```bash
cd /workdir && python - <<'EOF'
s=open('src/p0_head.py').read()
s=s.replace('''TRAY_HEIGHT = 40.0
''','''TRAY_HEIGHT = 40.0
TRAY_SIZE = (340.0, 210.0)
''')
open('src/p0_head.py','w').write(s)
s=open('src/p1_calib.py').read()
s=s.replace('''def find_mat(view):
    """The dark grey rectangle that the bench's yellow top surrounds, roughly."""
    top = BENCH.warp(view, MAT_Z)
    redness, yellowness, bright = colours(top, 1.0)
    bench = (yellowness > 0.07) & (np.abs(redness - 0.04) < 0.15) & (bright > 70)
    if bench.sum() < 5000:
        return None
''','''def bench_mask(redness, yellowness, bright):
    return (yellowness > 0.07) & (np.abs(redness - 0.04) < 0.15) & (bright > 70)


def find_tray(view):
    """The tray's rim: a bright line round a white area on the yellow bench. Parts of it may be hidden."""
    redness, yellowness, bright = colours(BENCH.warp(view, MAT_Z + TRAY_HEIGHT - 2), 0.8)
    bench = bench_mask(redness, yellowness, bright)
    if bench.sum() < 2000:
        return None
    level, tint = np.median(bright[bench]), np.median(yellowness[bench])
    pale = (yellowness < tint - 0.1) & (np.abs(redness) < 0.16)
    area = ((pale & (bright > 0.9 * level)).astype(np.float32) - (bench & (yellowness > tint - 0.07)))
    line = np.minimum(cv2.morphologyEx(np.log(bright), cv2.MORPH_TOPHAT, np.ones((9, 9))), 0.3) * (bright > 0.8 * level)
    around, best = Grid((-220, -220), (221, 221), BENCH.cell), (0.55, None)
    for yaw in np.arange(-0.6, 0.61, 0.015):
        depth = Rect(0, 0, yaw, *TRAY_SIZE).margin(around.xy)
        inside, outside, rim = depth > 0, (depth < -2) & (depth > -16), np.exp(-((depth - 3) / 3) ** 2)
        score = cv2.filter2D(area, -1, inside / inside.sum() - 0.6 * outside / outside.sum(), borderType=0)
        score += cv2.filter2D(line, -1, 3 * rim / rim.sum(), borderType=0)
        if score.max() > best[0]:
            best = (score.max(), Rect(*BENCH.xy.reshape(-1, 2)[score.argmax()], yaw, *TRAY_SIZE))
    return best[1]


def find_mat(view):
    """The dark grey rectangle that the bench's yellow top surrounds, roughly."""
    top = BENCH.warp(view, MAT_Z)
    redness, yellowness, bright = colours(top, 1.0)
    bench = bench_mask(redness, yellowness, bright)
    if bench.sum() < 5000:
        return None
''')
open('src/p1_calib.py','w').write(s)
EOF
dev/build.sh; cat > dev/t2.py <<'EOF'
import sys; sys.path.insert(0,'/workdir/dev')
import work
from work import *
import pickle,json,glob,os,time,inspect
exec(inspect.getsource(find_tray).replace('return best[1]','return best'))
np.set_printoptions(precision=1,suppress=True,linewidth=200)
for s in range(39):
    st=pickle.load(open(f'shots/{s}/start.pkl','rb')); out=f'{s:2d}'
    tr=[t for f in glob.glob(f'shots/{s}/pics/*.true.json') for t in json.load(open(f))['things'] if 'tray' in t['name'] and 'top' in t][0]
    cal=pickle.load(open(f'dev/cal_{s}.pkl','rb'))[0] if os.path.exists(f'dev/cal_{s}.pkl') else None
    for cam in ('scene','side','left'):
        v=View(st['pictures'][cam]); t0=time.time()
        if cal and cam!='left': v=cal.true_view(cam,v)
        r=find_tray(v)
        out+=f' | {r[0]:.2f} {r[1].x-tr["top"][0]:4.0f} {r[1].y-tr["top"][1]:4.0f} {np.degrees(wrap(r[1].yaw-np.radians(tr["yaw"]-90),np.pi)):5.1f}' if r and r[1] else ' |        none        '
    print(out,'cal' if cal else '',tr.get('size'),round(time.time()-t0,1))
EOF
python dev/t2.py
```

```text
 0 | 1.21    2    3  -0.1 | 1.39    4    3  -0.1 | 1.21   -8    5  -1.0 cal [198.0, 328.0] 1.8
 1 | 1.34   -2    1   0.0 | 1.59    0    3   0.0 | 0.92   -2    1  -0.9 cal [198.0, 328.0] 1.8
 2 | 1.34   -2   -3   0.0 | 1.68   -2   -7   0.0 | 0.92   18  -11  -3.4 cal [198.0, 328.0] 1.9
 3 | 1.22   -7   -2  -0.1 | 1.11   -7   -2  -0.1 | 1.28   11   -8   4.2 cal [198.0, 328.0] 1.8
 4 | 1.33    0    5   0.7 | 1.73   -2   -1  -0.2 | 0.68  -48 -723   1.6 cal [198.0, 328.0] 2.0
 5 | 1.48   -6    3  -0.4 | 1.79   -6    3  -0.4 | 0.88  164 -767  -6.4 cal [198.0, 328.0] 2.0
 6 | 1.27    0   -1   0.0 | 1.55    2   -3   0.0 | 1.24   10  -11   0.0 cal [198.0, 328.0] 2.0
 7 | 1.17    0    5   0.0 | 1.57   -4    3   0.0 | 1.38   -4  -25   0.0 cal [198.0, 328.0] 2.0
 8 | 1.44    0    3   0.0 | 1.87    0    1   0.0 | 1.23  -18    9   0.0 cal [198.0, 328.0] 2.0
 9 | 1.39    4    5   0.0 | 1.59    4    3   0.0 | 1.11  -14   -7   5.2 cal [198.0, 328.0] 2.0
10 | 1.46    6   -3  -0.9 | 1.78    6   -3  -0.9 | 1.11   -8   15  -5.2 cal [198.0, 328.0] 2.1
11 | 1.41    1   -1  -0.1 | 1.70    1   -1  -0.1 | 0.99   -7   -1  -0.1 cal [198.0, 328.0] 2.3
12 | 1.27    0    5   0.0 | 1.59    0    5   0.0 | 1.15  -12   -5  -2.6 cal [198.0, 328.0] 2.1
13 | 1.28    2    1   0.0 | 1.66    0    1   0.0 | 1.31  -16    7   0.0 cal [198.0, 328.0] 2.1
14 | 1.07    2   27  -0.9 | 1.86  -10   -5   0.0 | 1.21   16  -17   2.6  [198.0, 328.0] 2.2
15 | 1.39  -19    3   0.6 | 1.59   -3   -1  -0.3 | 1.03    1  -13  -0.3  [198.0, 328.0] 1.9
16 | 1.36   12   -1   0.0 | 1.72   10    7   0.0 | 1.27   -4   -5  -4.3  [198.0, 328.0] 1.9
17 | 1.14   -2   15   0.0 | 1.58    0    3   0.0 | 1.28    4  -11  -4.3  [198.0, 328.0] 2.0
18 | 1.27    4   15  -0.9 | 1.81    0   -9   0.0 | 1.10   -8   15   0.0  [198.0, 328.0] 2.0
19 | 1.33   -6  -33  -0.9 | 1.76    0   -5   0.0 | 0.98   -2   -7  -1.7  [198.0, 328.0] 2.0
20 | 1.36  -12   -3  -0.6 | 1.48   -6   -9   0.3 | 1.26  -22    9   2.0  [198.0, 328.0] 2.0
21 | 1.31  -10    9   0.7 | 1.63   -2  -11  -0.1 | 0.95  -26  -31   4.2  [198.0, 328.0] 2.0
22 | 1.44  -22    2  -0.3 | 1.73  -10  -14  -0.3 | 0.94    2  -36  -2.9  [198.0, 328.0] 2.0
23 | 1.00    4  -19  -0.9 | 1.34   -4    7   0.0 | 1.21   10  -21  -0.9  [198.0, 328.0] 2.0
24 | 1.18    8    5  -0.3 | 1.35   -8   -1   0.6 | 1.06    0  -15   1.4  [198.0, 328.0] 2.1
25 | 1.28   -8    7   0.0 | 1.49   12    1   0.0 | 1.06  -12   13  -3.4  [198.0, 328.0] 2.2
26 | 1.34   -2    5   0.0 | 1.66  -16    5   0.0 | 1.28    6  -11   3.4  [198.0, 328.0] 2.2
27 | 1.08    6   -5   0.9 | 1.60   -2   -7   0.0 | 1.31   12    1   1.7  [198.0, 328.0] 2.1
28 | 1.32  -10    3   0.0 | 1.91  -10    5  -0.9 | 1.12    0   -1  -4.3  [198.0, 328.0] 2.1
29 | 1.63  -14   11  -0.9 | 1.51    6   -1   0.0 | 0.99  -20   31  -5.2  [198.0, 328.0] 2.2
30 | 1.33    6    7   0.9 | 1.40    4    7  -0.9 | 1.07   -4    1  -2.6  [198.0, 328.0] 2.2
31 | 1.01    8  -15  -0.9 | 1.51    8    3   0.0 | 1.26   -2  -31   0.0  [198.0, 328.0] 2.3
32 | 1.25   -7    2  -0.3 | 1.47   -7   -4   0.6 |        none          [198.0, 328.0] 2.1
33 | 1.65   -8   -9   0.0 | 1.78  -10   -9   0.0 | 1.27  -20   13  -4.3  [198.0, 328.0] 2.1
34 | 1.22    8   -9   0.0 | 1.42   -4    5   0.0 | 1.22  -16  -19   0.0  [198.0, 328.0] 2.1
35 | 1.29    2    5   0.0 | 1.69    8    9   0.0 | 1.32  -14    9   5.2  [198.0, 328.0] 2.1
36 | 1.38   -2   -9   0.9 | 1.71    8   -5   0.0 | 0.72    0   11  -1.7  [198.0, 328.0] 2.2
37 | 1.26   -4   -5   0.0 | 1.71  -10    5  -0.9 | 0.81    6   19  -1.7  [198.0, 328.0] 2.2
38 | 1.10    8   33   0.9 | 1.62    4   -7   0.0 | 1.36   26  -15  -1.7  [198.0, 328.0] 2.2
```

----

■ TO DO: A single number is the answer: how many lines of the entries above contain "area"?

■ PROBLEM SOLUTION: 3